There was only one "state's right" they were fighting for: owning other people.
It's an historically baseless myth that anyone was challenging that right, and the South certainly didn't fight for a right that wasn't threatened by remaining in the union. Look up the Corwin amendment for overwhelming evidence of what the North wasn't challenging.
@@patrickcleburneuczjsxpmp9558 You are correct that the majority of the Northern population was not advocating abolition, but the South viewed slavery as threatened and acted according to that view. That's why it was front and center in the debates and the secession declarations. The North saw this, and Seward and Corwin tried to spread oil on the water by proposing the amendment, but it was too late. Every other issue was not a hill anyone was threatening to die on. Transportation, tariff, and finance issues were all resolvable politically, and on agricultural policies, Southern farmers and Midwest farmers were already allies against the East Coast commercial interests.
@@TundraTrash Sure, slavery was threatened (as it was threatened everywhere inside and outside the union, in Cuba, Brazil, etc.), but you seem to be saying that slavery in the southern states was threatened particularly by remaining in the union. Is that indeed what you're suggesting? And if so, how do you think the union threatened slavery? And how do you think seceding offered any hope of protecting against those threats?
@@patrickcleburneuczjsxpmp9558 I'm not saying the North was threatening slavery. I'm saying the South thought slavery was threatened, and that is why it seceded.

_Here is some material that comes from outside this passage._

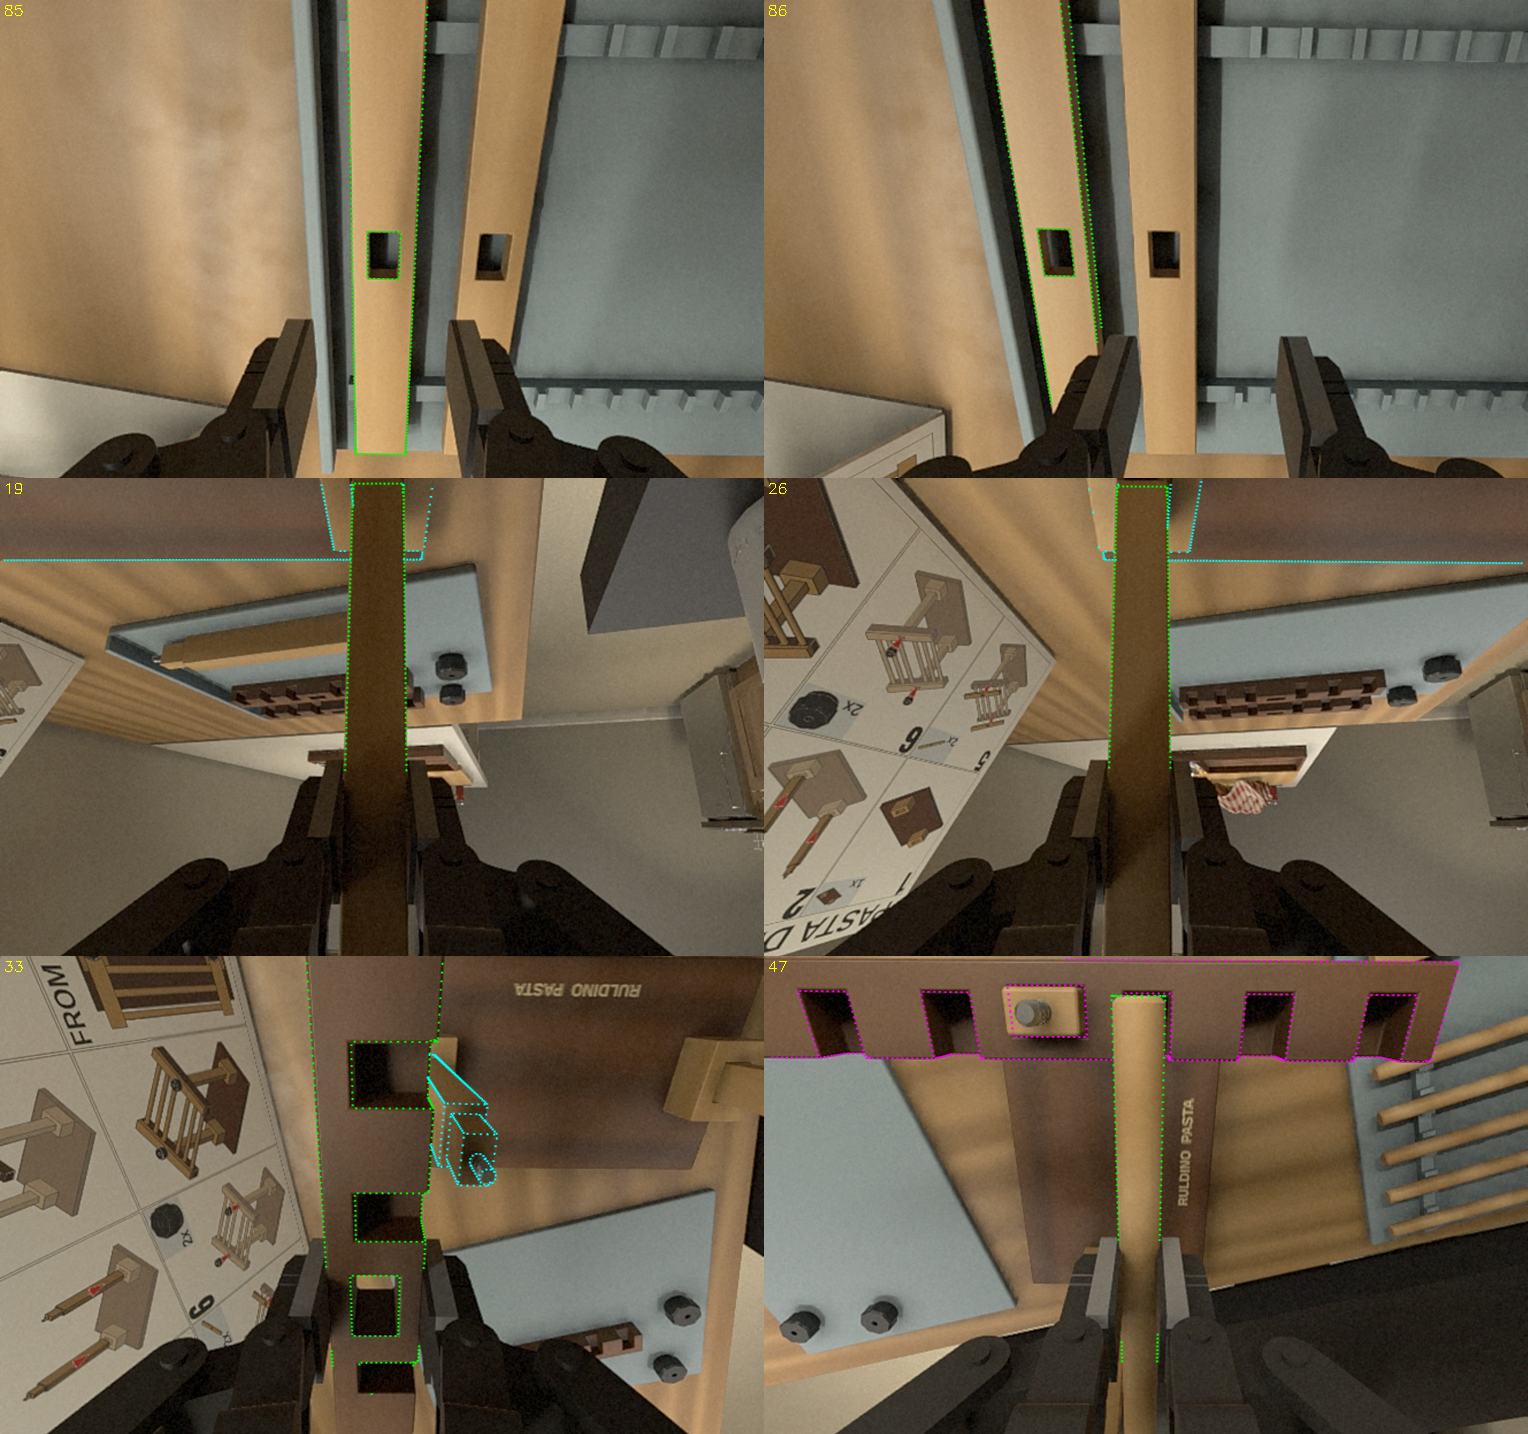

@@patrickcleburneuczjsxpmp9558 AND BTW, I would note that your namesake was more of an abolitionist than most Northerners, and he paid for it within the AOT.
The Conferacy lasted 4 years. The Hazbin Hotel franchise is older than that
Government by the consent of the governed lasted 89 years, not just the final 4 that the North fought to destroy it and the South fought to defend it.
@@patrickcleburneuczjsxpmp9558 traitor spotted
@@DonsStudios Why do you consider everyone that believes in the principles that American independence was founded on a traitor?
@@patrickcleburneuczjsxpmp9558He doesn't, just neo confederates who try to excuse slavery and the rebellion to preserve it.
@@definitely_not_Hirohito If the war was in any way fought over slavery, why do you use the term "rebellion" to describe it? Would it be any more or less a "rebellion" if states fought for independence today under completely different circumstances?
And what are you imagining the war was fought to "preserve" slavery from? What are you imagining would have happened to slavery if the southern states had never seceded in the first place and never fought for their right to independence?
I like how for a lot of deeply analyzed historical events, the answer actually IS that simple.
Basic answer: The South seceded because they wanted to keep their slaves.
Moderate answer: The South actually seceded because of a whole bunch of other things, of which slavery is just one part
Deep answer: All those other things are either lies or just slavery in disguise, and the South DID secede because they wanted to keep their slaves.
Edit: Anyone who wants to argue about this, please don't it won't help anyone. Even if you're agreeing with me just don't.
@@goldenhawk352 I invite you and all of your cronies to look up the video series “Checkmate Lincolnites,” because it goes into much more detail than I ever could in a single comment.
But the North fought the Civil War for two years, ONLY to hold the Union together, before it finally abolished slavery in the South. So, if the North wasn't fighting to end slavery, then the South wasn't fighting to keep it. Just saying, it is hard to say the civil war started as a shooting match because Slavery had been abolished, when it was never abolished until 2 years into the shooting match. If the South had ended the war before those two years, the punitive measure of abolishing slavery may never had even happened at all.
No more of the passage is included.